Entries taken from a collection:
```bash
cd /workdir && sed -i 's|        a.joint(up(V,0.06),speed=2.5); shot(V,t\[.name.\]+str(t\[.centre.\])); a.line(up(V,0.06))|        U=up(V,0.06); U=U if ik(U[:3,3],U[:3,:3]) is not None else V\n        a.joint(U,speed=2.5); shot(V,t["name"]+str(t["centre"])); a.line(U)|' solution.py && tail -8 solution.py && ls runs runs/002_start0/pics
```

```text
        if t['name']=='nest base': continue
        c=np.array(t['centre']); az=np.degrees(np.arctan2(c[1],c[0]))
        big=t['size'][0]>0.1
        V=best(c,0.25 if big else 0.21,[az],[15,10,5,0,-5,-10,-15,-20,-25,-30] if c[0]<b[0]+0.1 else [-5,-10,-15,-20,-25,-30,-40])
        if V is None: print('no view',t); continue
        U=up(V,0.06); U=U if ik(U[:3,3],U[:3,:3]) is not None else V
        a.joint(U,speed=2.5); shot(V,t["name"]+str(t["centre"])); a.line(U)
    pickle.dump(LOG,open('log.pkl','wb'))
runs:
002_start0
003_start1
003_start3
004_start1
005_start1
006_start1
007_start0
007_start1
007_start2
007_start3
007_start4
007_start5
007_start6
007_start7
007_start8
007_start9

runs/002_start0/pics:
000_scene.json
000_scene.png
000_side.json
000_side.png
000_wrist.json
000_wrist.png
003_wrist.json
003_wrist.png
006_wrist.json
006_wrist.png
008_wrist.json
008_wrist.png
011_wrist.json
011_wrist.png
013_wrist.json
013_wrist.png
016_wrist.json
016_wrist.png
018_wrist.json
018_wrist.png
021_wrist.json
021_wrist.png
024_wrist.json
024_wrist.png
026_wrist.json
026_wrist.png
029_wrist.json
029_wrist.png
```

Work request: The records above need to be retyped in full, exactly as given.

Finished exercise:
```bash
cd /workdir && sed -i 's|        a.joint(up(V,0.06),speed=2.5); shot(V,t\[.name.\]+str(t\[.centre.\])); a.line(up(V,0.06))|        U=up(V,0.06); U=U if ik(U[:3,3],U[:3,:3]) is not None else V\n        a.joint(U,speed=2.5); shot(V,t["name"]+str(t["centre"])); a.line(U)|' solution.py && tail -8 solution.py && ls runs runs/002_start0/pics
```

```text
        if t['name']=='nest base': continue
        c=np.array(t['centre']); az=np.degrees(np.arctan2(c[1],c[0]))
        big=t['size'][0]>0.1
        V=best(c,0.25 if big else 0.21,[az],[15,10,5,0,-5,-10,-15,-20,-25,-30] if c[0]<b[0]+0.1 else [-5,-10,-15,-20,-25,-30,-40])
        if V is None: print('no view',t); continue
        U=up(V,0.06); U=U if ik(U[:3,3],U[:3,:3]) is not None else V
        a.joint(U,speed=2.5); shot(V,t["name"]+str(t["centre"])); a.line(U)
    pickle.dump(LOG,open('log.pkl','wb'))
runs:
002_start0
003_start1
003_start3
004_start1
005_start1
006_start1
007_start0
007_start1
007_start2
007_start3
007_start4
007_start5
007_start6
007_start7
007_start8
007_start9

runs/002_start0/pics:
000_scene.json
000_scene.png
000_side.json
000_side.png
000_wrist.json
000_wrist.png
003_wrist.json
003_wrist.png
006_wrist.json
006_wrist.png
008_wrist.json
008_wrist.png
011_wrist.json
011_wrist.png
013_wrist.json
013_wrist.png
016_wrist.json
016_wrist.png
018_wrist.json
018_wrist.png
021_wrist.json
021_wrist.png
024_wrist.json
024_wrist.png
026_wrist.json
026_wrist.png
029_wrist.json
029_wrist.png
```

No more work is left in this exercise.